La Composizione Chimica Del Ginseng

Come gran parte delle piante commestibili, le radici di ginseng contengono carboidrati, zuccheri, aminoacidi, vitamine e minerali. Tuttavia, gli ingredienti attivi sono le saponine, che racchiudono tutti gli effetti benefici della pianta.

Fino ad oggi, gli scienziati hanno individuato 13 saponine nel ginseng. Esse vengono chiamate genericamente ginsenosidi, o panaxosidi.

La Storia Del Ginseng

LA STORIA DEL GINSENG

Nessuno sa con esattezza quando gli esseri umani iniziarono ad usare il ginseng come tonificante. Il primo consumo di ginseng è documentato in alcuni testi cinesi, risalenti al 1° secolo a.C. Questi documenti, redatti da erboristi cinesi, affermavano che le radici di ginseng potevano riattivare la mente, prolungare la vita, e aumentare la saggezza, oltre a migliorare le prestazioni sessuali. La reputazione di potente afrodisiaco ha reso il ginseng molto popolare per secoli, fino ai giorni nostri.

Probabilmente, i primi praticanti della medicina cinese sperimentarono gli effetti del ginseng incuriositi dal fatto che la radice somigliava ad un piccolo essere umano.

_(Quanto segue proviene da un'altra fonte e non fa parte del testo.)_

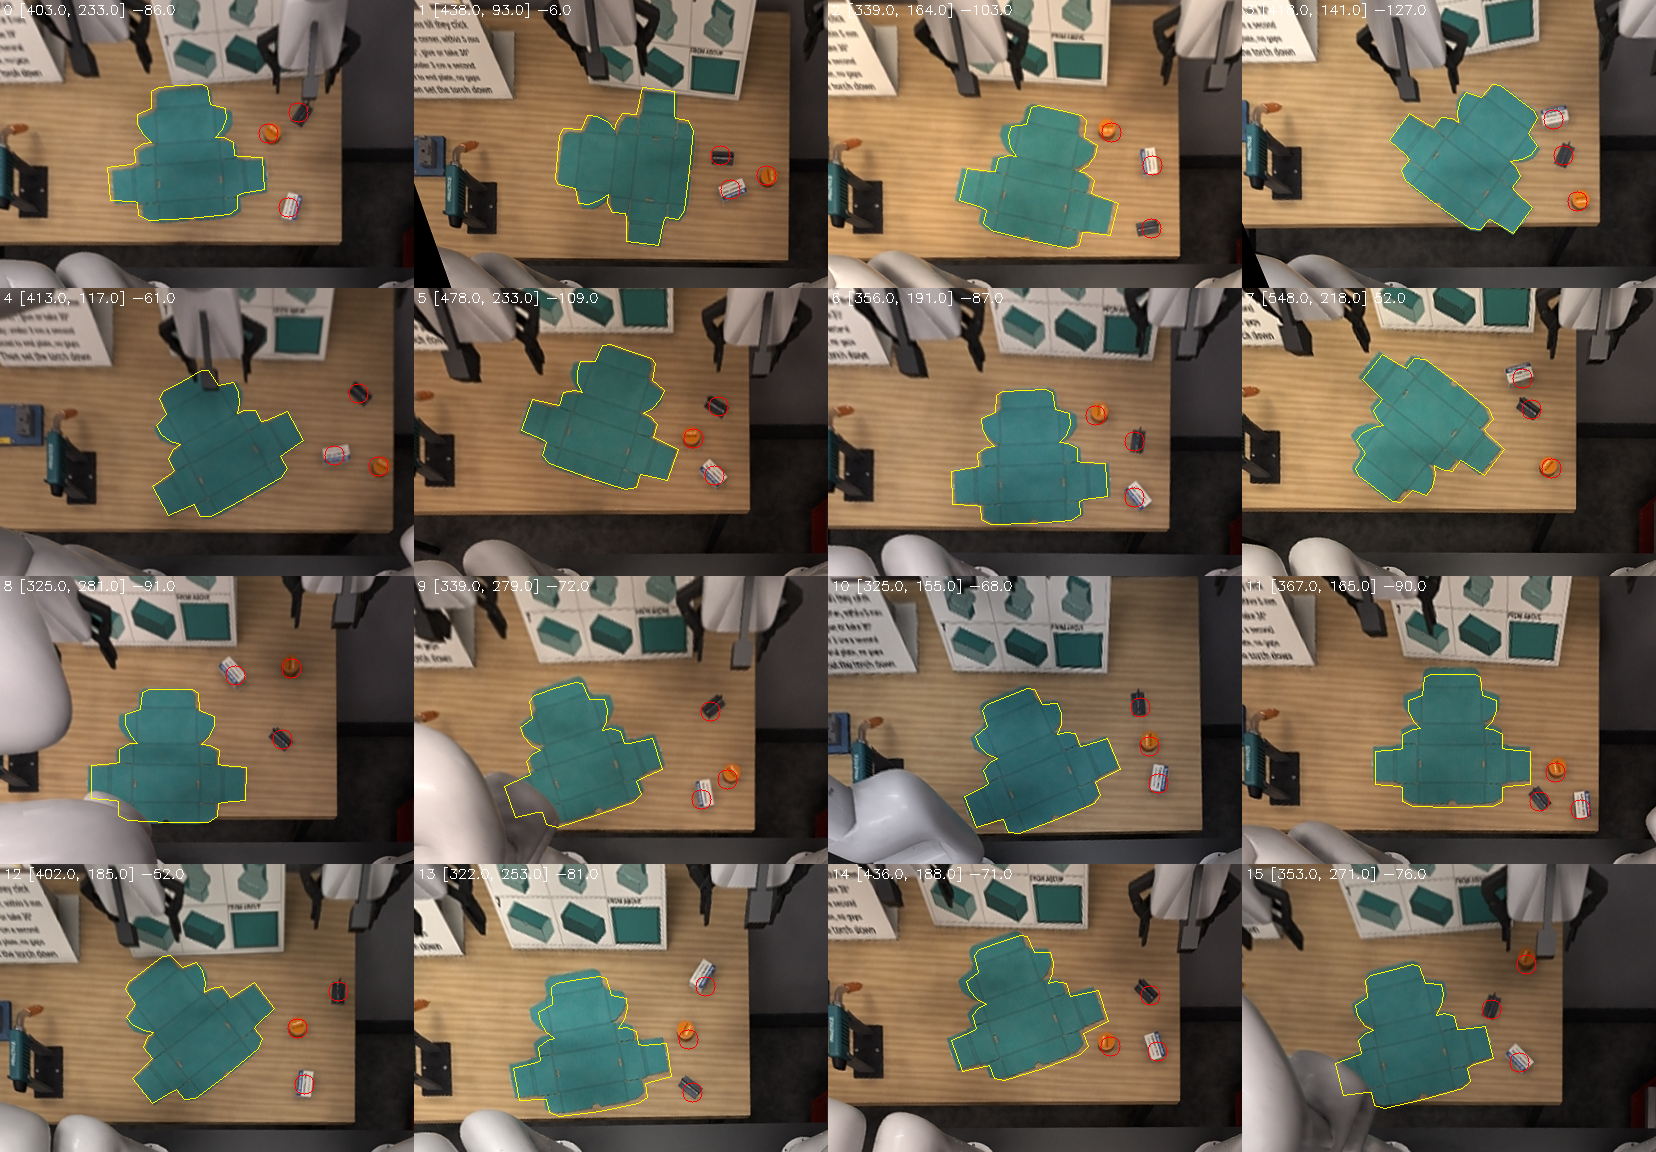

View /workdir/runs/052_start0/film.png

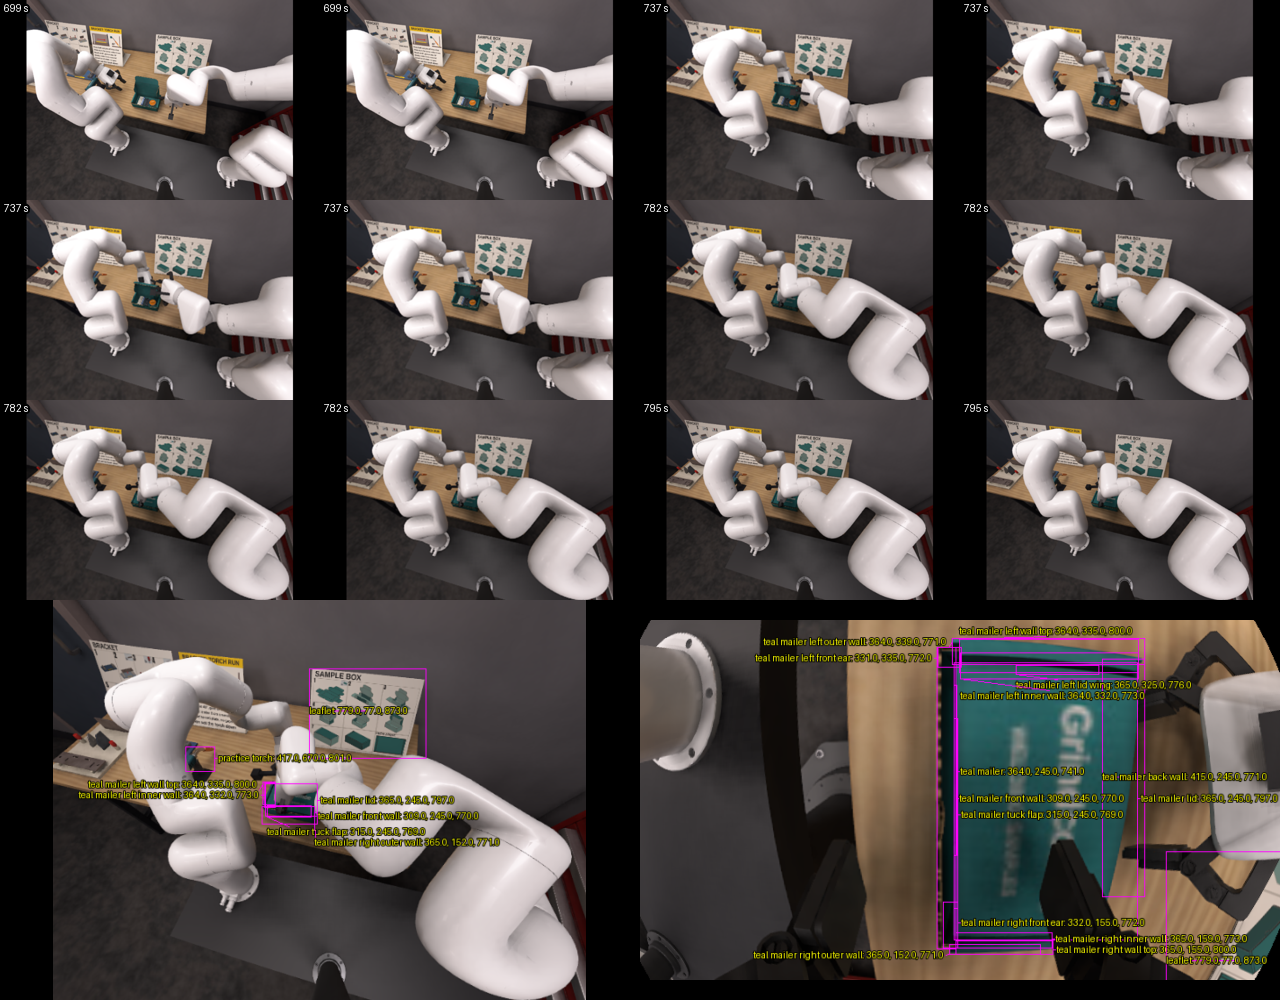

Essi avranno pensato che il ginseng fosse benefico per l'organismo dell'uomo, allo stesso modo in cui credevano che le noci fossero utili per la mente perché somigliavano ad un cervello. Può sembrare strano per il mondo moderno, ma questa procedura era molto comune nell'antichità, ed aveva persino un nome: Dottrina delle Segnature. Nel caso del ginseng, questa dottrina ci aveva azzeccato in pieno.

In poco tempo, tutta la Cina conobbe il ginseng e la sua prestigiosa reputazione. Il governo cinese cercò di prendere il controllo delle zone dove il ginseng cresceva selvaggio, e ben presto la radice venne venduta a peso d'oro. Oggi il ginseng selvatico in Asia è rarissimo, e incredibilmente costoso a causa dell'eccessivo sfruttamento.

Attualmente il ginseng americano è uno dei principali prodotti esportati in Cina. Alcune piante vengono coltivate secondo metodi tradizionali, o simulando le condizioni naturali, ma la ricerca del ginseng selvatico attira ancora molte persone negli Appalachi e nelle Smoky Mountains. I cacciatori frugano i pendii delle montagne, spesso sconfinando in terreni privati, alla ricerca di piccole piante verdi con bacche rosse. Le radici sono talmente preziose che dalla loro vendita si può ottenere un guadagno sufficiente per un anno intero.

Qualcuno pianta nuovamente i semi dopo aver raccolto le radici mature. Altri invece prelevano tutto quello che possono, senza alcun riguardo per le generazioni di piante future. Pertanto, sono state create delle rigide normative per controllare i raccoglitori di ginseng, e per stabilire tempi e modalità di raccolta.